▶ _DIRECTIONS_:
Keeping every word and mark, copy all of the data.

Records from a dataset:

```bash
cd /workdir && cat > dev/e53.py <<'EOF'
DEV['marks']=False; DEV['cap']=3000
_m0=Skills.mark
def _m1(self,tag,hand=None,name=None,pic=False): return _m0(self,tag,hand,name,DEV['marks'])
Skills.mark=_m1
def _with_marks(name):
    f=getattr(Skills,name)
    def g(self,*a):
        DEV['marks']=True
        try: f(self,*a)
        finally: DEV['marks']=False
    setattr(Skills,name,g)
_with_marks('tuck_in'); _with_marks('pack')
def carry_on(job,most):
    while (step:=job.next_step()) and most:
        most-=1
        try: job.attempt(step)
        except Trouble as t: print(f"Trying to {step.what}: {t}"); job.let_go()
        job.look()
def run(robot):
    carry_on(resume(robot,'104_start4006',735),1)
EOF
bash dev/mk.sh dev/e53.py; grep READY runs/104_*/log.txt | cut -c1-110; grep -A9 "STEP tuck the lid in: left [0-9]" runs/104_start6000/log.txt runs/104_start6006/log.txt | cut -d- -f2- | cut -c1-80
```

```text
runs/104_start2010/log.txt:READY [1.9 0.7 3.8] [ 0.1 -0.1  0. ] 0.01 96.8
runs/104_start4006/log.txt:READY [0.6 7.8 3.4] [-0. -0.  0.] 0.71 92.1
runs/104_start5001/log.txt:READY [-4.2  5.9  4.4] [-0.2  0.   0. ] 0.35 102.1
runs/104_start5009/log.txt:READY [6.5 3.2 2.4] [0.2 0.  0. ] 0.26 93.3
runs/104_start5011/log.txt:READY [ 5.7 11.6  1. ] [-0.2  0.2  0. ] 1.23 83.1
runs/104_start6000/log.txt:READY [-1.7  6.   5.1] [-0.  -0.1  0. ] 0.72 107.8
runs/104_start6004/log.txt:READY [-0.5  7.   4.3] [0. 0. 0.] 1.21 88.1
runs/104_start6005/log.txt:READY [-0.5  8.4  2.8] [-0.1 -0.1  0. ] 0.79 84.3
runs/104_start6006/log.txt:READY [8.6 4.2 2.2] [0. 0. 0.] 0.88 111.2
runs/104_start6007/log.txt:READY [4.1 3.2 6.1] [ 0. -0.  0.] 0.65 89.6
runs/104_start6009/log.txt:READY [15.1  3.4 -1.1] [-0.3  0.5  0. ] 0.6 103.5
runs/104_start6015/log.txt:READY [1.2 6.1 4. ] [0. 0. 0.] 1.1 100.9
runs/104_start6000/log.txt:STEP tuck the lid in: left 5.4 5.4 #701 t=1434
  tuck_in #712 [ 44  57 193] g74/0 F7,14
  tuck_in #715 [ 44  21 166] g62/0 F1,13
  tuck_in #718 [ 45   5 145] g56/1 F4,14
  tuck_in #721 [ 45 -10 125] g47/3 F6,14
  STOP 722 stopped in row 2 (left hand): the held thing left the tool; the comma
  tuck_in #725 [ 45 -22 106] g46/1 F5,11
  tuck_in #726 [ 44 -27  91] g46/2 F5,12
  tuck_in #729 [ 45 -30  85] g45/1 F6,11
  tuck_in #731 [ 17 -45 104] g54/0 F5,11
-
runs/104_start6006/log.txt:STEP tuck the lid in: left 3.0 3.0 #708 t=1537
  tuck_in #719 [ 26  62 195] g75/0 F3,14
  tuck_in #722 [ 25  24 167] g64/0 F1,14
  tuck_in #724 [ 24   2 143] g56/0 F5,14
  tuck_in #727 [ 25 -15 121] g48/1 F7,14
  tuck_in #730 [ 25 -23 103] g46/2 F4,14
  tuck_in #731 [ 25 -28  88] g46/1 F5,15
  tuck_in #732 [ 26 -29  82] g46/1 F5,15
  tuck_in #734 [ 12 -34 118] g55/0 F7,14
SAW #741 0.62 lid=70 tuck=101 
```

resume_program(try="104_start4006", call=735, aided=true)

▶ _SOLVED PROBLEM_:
```bash
cd /workdir && cat > dev/e53.py <<'EOF'
DEV['marks']=False; DEV['cap']=3000
_m0=Skills.mark
def _m1(self,tag,hand=None,name=None,pic=False): return _m0(self,tag,hand,name,DEV['marks'])
Skills.mark=_m1
def _with_marks(name):
    f=getattr(Skills,name)
    def g(self,*a):
        DEV['marks']=True
        try: f(self,*a)
        finally: DEV['marks']=False
    setattr(Skills,name,g)
_with_marks('tuck_in'); _with_marks('pack')
def carry_on(job,most):
    while (step:=job.next_step()) and most:
        most-=1
        try: job.attempt(step)
        except Trouble as t: print(f"Trying to {step.what}: {t}"); job.let_go()
        job.look()
def run(robot):
    carry_on(resume(robot,'104_start4006',735),1)
EOF
bash dev/mk.sh dev/e53.py; grep READY runs/104_*/log.txt | cut -c1-110; grep -A9 "STEP tuck the lid in: left [0-9]" runs/104_start6000/log.txt runs/104_start6006/log.txt | cut -d- -f2- | cut -c1-80
```

```text
runs/104_start2010/log.txt:READY [1.9 0.7 3.8] [ 0.1 -0.1  0. ] 0.01 96.8
runs/104_start4006/log.txt:READY [0.6 7.8 3.4] [-0. -0.  0.] 0.71 92.1
runs/104_start5001/log.txt:READY [-4.2  5.9  4.4] [-0.2  0.   0. ] 0.35 102.1
runs/104_start5009/log.txt:READY [6.5 3.2 2.4] [0.2 0.  0. ] 0.26 93.3
runs/104_start5011/log.txt:READY [ 5.7 11.6  1. ] [-0.2  0.2  0. ] 1.23 83.1
runs/104_start6000/log.txt:READY [-1.7  6.   5.1] [-0.  -0.1  0. ] 0.72 107.8
runs/104_start6004/log.txt:READY [-0.5  7.   4.3] [0. 0. 0.] 1.21 88.1
runs/104_start6005/log.txt:READY [-0.5  8.4  2.8] [-0.1 -0.1  0. ] 0.79 84.3
runs/104_start6006/log.txt:READY [8.6 4.2 2.2] [0. 0. 0.] 0.88 111.2
runs/104_start6007/log.txt:READY [4.1 3.2 6.1] [ 0. -0.  0.] 0.65 89.6
runs/104_start6009/log.txt:READY [15.1  3.4 -1.1] [-0.3  0.5  0. ] 0.6 103.5
runs/104_start6015/log.txt:READY [1.2 6.1 4. ] [0. 0. 0.] 1.1 100.9
runs/104_start6000/log.txt:STEP tuck the lid in: left 5.4 5.4 #701 t=1434
  tuck_in #712 [ 44  57 193] g74/0 F7,14
  tuck_in #715 [ 44  21 166] g62/0 F1,13
  tuck_in #718 [ 45   5 145] g56/1 F4,14
  tuck_in #721 [ 45 -10 125] g47/3 F6,14
  STOP 722 stopped in row 2 (left hand): the held thing left the tool; the comma
  tuck_in #725 [ 45 -22 106] g46/1 F5,11
  tuck_in #726 [ 44 -27  91] g46/2 F5,12
  tuck_in #729 [ 45 -30  85] g45/1 F6,11
  tuck_in #731 [ 17 -45 104] g54/0 F5,11
-
runs/104_start6006/log.txt:STEP tuck the lid in: left 3.0 3.0 #708 t=1537
  tuck_in #719 [ 26  62 195] g75/0 F3,14
  tuck_in #722 [ 25  24 167] g64/0 F1,14
  tuck_in #724 [ 24   2 143] g56/0 F5,14
  tuck_in #727 [ 25 -15 121] g48/1 F7,14
  tuck_in #730 [ 25 -23 103] g46/2 F4,14
  tuck_in #731 [ 25 -28  88] g46/1 F5,15
  tuck_in #732 [ 26 -29  82] g46/1 F5,15
  tuck_in #734 [ 12 -34 118] g55/0 F7,14
SAW #741 0.62 lid=70 tuck=101 
```

resume_program(try="104_start4006", call=735, aided=true)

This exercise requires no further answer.